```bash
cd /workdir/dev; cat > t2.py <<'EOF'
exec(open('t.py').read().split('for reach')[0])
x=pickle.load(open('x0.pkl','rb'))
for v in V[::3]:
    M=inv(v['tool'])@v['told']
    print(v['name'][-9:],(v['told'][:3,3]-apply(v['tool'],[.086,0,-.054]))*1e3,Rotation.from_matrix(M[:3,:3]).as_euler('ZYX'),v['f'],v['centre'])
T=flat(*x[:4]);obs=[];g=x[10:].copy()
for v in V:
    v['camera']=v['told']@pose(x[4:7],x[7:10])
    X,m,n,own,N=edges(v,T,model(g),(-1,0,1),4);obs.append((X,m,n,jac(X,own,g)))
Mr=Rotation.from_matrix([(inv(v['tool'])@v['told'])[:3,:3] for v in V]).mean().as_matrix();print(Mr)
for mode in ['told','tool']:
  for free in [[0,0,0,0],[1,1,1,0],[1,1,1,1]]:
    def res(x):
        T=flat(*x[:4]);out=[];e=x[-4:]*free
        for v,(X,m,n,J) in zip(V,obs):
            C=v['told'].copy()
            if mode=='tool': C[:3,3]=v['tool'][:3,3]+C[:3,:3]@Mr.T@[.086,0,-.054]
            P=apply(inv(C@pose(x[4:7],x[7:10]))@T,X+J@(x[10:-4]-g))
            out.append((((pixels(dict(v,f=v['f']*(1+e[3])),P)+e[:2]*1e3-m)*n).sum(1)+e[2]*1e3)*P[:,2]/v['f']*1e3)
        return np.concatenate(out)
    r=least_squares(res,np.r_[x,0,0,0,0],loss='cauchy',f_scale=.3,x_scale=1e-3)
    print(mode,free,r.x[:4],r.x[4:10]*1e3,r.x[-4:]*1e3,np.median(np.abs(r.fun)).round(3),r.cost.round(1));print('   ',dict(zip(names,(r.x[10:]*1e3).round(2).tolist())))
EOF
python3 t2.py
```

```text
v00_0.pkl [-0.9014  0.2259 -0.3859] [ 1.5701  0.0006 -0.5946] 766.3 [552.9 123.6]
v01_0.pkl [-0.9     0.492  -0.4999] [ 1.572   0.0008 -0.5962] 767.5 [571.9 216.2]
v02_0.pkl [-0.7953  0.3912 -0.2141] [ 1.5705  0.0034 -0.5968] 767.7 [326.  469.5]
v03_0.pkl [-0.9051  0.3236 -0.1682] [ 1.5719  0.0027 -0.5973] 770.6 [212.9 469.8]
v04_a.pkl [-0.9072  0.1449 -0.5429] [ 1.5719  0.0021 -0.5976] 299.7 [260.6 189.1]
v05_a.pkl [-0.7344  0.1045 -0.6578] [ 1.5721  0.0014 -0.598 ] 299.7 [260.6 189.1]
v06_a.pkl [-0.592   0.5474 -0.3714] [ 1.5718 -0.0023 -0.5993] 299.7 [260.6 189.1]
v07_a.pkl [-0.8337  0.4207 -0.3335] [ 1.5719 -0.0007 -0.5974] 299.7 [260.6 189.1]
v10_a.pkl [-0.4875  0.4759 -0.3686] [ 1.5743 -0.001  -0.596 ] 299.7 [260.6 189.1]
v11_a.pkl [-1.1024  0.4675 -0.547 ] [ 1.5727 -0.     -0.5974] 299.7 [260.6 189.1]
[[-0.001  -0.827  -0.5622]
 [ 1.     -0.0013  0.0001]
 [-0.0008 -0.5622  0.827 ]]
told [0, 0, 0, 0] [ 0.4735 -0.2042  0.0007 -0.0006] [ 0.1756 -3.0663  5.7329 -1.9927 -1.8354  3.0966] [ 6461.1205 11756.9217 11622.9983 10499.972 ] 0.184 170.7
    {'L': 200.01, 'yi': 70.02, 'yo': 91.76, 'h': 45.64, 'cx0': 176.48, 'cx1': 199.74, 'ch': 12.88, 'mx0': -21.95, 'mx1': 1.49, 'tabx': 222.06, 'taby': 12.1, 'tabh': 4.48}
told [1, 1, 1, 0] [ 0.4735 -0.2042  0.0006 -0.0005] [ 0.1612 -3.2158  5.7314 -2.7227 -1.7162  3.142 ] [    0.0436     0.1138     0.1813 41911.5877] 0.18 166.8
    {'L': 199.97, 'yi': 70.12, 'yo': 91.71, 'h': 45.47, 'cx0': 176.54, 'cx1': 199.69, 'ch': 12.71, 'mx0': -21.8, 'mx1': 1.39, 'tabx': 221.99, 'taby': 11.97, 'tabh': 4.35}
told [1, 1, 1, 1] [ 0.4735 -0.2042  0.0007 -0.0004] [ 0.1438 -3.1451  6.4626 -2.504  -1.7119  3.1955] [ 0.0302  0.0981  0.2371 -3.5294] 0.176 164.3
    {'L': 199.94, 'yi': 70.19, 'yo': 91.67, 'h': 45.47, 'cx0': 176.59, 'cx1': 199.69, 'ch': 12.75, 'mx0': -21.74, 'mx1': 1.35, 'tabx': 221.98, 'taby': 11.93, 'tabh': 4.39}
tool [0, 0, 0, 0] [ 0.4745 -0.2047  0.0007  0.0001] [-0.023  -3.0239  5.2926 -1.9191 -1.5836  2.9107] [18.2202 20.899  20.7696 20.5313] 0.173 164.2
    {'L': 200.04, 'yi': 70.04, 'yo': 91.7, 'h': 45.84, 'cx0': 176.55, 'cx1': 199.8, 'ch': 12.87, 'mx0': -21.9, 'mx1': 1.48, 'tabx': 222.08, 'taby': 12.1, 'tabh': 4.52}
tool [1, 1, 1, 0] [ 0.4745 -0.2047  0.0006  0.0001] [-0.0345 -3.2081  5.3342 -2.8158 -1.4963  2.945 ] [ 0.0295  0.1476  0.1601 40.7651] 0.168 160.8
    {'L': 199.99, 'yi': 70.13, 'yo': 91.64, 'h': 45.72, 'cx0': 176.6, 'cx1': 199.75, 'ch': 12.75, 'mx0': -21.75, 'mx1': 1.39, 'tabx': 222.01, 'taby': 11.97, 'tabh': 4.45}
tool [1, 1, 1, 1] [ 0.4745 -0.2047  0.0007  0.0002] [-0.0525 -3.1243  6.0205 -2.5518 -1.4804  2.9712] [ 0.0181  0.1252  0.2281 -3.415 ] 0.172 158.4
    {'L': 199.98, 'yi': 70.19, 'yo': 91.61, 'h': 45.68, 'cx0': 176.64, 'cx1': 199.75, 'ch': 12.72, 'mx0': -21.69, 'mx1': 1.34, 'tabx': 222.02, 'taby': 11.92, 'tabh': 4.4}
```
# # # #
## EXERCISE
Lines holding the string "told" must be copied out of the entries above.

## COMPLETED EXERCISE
    M=inv(v['tool'])@v['told']
    print(v['name'][-9:],(v['told'][:3,3]-apply(v['tool'],[.086,0,-.054]))*1e3,Rotation.from_matrix(M[:3,:3]).as_euler('ZYX'),v['f'],v['centre'])
    v['camera']=v['told']@pose(x[4:7],x[7:10])
Mr=Rotation.from_matrix([(inv(v['tool'])@v['told'])[:3,:3] for v in V]).mean().as_matrix();print(Mr)
for mode in ['told','tool']:
            C=v['told'].copy()
told [0, 0, 0, 0] [ 0.4735 -0.2042  0.0007 -0.0006] [ 0.1756 -3.0663  5.7329 -1.9927 -1.8354  3.0966] [ 6461.1205 11756.9217 11622.9983 10499.972 ] 0.184 170.7
told [1, 1, 1, 0] [ 0.4735 -0.2042  0.0006 -0.0005] [ 0.1612 -3.2158  5.7314 -2.7227 -1.7162  3.142 ] [    0.0436     0.1138     0.1813 41911.5877] 0.18 166.8
told [1, 1, 1, 1] [ 0.4735 -0.2042  0.0007 -0.0004] [ 0.1438 -3.1451  6.4626 -2.504  -1.7119  3.1955] [ 0.0302  0.0981  0.2371 -3.5294] 0.176 164.3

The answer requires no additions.